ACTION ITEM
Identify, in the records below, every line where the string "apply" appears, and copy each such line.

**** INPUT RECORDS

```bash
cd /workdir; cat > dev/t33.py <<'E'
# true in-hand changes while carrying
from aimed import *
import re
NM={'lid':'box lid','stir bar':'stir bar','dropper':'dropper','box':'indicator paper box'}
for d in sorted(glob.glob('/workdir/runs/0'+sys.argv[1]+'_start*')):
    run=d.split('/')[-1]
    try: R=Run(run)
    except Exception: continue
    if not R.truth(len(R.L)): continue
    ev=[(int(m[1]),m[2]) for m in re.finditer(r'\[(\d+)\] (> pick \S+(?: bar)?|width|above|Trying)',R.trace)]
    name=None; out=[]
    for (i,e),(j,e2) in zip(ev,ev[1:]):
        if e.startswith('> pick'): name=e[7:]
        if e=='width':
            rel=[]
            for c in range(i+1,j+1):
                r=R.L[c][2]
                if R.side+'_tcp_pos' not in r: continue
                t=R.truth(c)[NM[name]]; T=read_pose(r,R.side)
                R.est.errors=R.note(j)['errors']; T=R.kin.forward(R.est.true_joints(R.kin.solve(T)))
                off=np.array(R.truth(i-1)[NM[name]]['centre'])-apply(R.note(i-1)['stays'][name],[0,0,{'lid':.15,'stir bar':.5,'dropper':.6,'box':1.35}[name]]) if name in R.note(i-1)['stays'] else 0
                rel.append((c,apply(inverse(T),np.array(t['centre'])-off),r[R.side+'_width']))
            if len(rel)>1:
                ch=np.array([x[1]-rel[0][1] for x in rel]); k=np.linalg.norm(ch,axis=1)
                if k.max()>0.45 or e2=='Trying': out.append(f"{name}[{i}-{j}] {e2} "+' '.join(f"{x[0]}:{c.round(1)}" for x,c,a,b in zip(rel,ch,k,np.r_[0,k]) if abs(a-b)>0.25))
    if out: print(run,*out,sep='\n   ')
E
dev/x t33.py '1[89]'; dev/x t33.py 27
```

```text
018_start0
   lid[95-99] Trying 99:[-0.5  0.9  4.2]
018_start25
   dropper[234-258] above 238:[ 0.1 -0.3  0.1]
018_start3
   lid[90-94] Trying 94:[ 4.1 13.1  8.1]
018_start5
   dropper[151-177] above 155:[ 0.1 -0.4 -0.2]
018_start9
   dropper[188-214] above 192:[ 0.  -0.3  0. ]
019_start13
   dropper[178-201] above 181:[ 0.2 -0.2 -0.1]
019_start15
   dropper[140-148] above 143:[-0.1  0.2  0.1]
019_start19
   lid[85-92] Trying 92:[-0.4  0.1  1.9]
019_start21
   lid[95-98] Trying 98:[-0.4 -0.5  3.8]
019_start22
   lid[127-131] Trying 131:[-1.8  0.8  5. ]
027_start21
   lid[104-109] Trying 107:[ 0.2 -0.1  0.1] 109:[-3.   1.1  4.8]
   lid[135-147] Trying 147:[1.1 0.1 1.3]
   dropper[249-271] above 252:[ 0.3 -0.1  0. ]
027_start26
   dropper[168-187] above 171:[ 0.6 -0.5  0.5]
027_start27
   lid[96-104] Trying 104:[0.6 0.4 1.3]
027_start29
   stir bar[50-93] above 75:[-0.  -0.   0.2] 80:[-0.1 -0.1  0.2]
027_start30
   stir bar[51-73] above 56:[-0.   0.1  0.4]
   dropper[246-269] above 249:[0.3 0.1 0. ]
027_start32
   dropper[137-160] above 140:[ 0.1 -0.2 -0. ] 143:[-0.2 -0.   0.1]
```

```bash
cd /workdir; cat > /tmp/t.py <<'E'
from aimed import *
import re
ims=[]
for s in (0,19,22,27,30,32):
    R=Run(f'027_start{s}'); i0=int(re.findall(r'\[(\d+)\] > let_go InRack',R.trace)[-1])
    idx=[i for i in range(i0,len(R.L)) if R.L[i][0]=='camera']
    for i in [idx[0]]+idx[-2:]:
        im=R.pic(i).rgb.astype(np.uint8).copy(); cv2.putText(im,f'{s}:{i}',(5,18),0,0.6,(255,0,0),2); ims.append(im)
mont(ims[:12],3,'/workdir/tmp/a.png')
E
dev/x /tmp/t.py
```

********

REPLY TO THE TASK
                off=np.array(R.truth(i-1)[NM[name]]['centre'])-apply(R.note(i-1)['stays'][name],[0,0,{'lid':.15,'stir bar':.5,'dropper':.6,'box':1.35}[name]]) if name in R.note(i-1)['stays'] else 0
                rel.append((c,apply(inverse(T),np.array(t['centre'])-off),r[R.side+'_width']))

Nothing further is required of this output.